A three-level hierarchical control structure has been applied in the pilot plant at Purdue University in order to achieve effective setpoint tracking and disturbance rejection in the tablet manufacturing process.2 Level 0 control is equipment built-in control, Level 1 control is process analytical technology (PAT)-based PID control, and Level 2 control is optimization-based model predictive control (MPC). As can be expected, when the multiple-input multiple-output (MIMO) system exhibits strong process variables interaction, MPC demonstrates better control performance than classical PID control. That is because MPC can predict the transition of controlled variables (e.g. API content, tablet weight) instantaneously and optimize the control moves of all the manipulated variables (e.g. API flow rate, depth of filling) within a finite time horizon. Several MPC implementation case studies have been reported: (1) the API concentration can be controlled in the feeding-blending unit,3 (2) the compaction force and the tablet weight are controlled in a rotary tablet press, 4-5 and (3) the hopper level of the tablet press and the API concentration are controlled in a direct compaction line.6 While satisfactory control performance is found in the aforementioned research studies, the implementation of MPC in actual pharmaceutical manufacturing processes is still in the infant stage.

This work is focused on developing and implementing nonlinear model predictive control (NMPC) in continuous tablet manufacturing. To mitigate the control degradation caused by plant-model mismatch, careful monitoring and continuous improvement strategies are required. When moving horizon estimation (MHE) is integrated with NMPC, historical data in the past time window together with real-time data from the sensor network, enable state estimation and model parameter updating. The adaptive model in the NMPC strategy can compensate for the process uncertainties, further reducing plant-model mismatch effects. The nonlinear first-principles model used in both HME and NMPC can predict the essential but complex powder properties and provide physical interpretation of abnormal events. In the continuous direct compaction process studied in this work, CSTR-in-series models are used to describe the dynamics of the feeding-blending unit and the Kawakita model accounts for powder compressibility in the tablet press. The adaptive NMPC implementation and its real-time control performance analysis will be demonstrated on our continuous tableting pilot plant.

References

[1] Huang, J., O'Connor, T., Ahmed, K., Chatterjee, S., Garvin, C., Ghosh, K., ... & Warman, M. (2021). AIChE PD2M Advanced Process Control workshop‐moving APC forward in the pharmaceutical industry. Journal of Advanced Manufacturing and Processing, 3(1), e10071.

[2] Su, Q., Ganesh, S., Moreno, M., Bommireddy, Y., Gonzalez, M., Reklaitis, G. V., & Nagy, Z. K. (2019). A perspective on Quality-by-Control (QbC) in pharmaceutical continuous manufacturing. Computers & Chemical Engineering, 125, 216-231.

[3] Singh, R., Sahay, A., Karry, K. M., Muzzio, F., Ierapetritou, M., & Ramachandran, R. (2014). Implementation of an advanced hybrid MPC–PID control system using PAT tools into a direct compaction continuous pharmaceutical tablet manufacturing pilot plant. International journal of pharmaceutics, 473(1-2), 38-54.

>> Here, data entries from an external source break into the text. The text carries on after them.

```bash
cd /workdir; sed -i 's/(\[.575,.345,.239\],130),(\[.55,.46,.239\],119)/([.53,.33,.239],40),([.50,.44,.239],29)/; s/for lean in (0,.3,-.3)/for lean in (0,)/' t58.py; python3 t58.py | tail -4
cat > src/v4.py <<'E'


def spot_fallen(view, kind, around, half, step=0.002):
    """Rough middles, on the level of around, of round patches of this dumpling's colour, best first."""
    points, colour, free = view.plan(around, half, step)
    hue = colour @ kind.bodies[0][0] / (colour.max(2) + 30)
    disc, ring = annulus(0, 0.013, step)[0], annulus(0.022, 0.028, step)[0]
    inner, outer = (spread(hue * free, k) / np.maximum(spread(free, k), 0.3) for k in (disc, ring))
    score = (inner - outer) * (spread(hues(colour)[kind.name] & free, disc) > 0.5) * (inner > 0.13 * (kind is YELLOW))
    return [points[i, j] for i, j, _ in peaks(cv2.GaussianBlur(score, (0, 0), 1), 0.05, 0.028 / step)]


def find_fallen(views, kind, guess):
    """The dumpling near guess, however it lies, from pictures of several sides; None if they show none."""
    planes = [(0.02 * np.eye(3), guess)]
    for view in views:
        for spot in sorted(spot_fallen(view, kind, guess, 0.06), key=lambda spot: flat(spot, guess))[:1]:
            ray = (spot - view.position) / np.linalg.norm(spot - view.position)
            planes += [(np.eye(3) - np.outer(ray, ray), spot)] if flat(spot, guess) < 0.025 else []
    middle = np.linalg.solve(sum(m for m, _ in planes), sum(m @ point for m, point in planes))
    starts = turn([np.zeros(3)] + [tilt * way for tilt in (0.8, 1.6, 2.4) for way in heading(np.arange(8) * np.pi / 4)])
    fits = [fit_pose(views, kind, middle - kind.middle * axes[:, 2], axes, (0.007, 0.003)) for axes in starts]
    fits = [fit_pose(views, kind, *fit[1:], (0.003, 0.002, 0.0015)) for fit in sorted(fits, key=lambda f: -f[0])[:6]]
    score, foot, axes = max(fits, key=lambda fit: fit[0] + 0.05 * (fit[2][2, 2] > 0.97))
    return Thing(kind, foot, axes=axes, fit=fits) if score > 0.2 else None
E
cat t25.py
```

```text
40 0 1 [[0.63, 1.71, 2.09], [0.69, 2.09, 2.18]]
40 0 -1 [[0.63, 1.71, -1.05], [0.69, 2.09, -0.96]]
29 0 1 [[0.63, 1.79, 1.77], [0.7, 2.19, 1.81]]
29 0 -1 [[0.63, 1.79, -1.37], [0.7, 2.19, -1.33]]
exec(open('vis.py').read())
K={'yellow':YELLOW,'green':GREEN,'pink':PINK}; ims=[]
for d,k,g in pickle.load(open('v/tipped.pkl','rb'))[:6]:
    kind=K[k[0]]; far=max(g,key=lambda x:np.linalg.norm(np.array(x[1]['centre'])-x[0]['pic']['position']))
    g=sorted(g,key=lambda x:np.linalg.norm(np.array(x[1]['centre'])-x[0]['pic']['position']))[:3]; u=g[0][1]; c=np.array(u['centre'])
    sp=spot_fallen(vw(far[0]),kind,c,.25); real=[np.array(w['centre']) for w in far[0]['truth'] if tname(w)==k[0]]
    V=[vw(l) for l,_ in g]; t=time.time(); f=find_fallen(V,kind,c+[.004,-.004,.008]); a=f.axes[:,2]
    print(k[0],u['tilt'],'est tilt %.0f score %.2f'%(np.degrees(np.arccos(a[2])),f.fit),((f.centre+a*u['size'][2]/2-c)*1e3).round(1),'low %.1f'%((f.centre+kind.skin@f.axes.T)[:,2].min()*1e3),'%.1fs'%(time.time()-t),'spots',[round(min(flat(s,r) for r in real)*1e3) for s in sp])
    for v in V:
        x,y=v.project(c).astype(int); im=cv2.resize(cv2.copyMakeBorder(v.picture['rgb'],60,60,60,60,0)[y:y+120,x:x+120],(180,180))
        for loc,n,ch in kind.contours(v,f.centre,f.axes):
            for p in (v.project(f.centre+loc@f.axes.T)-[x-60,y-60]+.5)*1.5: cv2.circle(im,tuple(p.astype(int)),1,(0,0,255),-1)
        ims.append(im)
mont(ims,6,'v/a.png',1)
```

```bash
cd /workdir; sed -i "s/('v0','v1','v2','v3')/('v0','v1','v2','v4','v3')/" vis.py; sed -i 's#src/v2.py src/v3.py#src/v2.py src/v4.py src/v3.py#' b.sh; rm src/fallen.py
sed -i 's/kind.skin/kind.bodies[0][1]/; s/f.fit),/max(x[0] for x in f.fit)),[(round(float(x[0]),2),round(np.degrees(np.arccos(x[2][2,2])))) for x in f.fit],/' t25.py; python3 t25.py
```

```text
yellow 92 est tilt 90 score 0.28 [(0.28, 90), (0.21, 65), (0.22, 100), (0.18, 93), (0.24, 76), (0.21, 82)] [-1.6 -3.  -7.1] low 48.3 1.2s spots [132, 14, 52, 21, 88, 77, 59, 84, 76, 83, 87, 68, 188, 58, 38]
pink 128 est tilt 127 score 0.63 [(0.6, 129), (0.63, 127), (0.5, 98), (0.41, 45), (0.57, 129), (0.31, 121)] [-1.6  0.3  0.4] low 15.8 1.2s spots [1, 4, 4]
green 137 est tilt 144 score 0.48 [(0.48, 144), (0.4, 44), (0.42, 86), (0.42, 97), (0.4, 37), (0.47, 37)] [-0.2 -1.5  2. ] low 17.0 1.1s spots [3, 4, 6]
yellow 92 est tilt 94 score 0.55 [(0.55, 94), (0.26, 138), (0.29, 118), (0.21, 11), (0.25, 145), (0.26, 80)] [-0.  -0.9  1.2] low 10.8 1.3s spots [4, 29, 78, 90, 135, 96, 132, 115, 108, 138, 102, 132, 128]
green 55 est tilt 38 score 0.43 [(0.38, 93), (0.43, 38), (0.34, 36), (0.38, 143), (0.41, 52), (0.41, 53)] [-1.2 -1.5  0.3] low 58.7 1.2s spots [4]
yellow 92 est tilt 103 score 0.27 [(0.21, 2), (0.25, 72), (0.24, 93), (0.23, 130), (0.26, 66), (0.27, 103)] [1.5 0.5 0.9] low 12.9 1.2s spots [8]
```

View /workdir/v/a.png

[4] Su, Q., Bommireddy, Y., Shah, Y., Ganesh, S., Moreno, M., Liu, J., ... & Nagy, Z. K. (2019). Data reconciliation in the Quality-by-Design (QbD) implementation of pharmaceutical continuous tablet manufacturing. International journal of pharmaceutics, 563, 259-272.

[5] Bhaskar, A., Barros, F. N., & Singh, R. (2017). Development and implementation of an advanced model predictive control system into continuous pharmaceutical tablet compaction process. International journal of pharmaceutics, 534(1-2), 159-178.

[6] Kirchengast, M., Celikovic, S., Rehrl, J., Sacher, S., Kruisz, J., Khinast, J., & Horn, M. (2019). Ensuring tablet quality via model-based control of a continuous direct compaction process. International journal of pharmaceutics, 567, 118457.